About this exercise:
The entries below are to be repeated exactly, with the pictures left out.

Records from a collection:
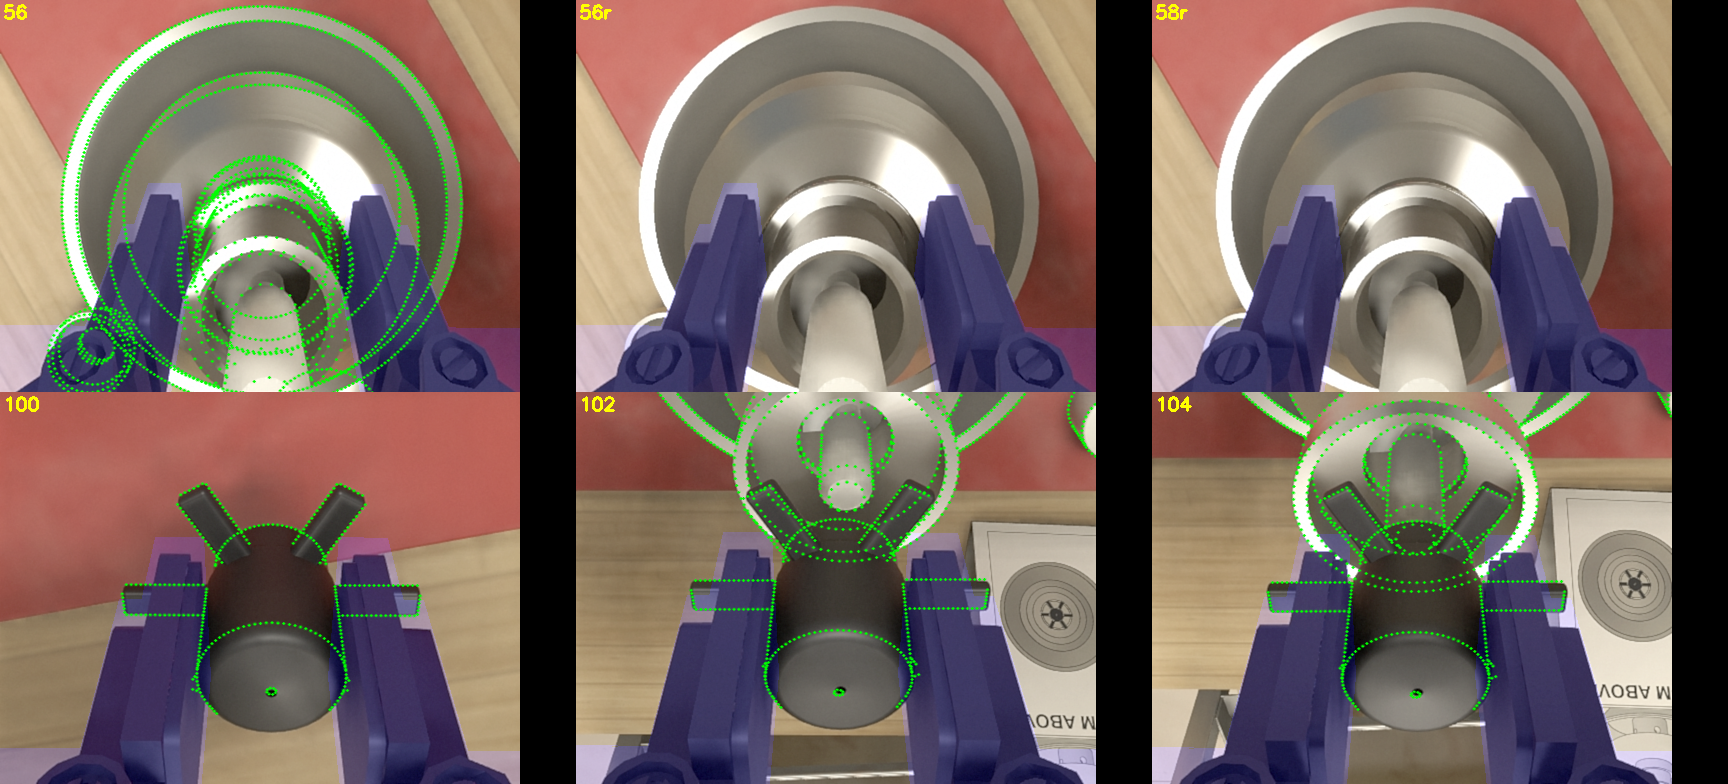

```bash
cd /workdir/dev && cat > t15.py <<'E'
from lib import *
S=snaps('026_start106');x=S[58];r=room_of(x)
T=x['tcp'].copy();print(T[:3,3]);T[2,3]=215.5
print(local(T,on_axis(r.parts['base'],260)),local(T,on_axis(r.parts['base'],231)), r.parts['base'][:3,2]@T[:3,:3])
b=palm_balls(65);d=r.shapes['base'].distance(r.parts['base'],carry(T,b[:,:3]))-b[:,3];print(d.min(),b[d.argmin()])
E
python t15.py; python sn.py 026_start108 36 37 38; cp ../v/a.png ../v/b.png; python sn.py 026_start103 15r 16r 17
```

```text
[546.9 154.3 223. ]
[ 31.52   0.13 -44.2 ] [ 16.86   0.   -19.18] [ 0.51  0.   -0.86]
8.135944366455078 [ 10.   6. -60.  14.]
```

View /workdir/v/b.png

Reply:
```bash
cd /workdir/dev && cat > t15.py <<'E'
from lib import *
S=snaps('026_start106');x=S[58];r=room_of(x)
T=x['tcp'].copy();print(T[:3,3]);T[2,3]=215.5
print(local(T,on_axis(r.parts['base'],260)),local(T,on_axis(r.parts['base'],231)), r.parts['base'][:3,2]@T[:3,:3])
b=palm_balls(65);d=r.shapes['base'].distance(r.parts['base'],carry(T,b[:,:3]))-b[:,3];print(d.min(),b[d.argmin()])
E
python t15.py; python sn.py 026_start108 36 37 38; cp ../v/a.png ../v/b.png; python sn.py 026_start103 15r 16r 17
```

```text
[546.9 154.3 223. ]
[ 31.52   0.13 -44.2 ] [ 16.86   0.   -19.18] [ 0.51  0.   -0.86]
8.135944366455078 [ 10.   6. -60.  14.]
```

View /workdir/v/b.png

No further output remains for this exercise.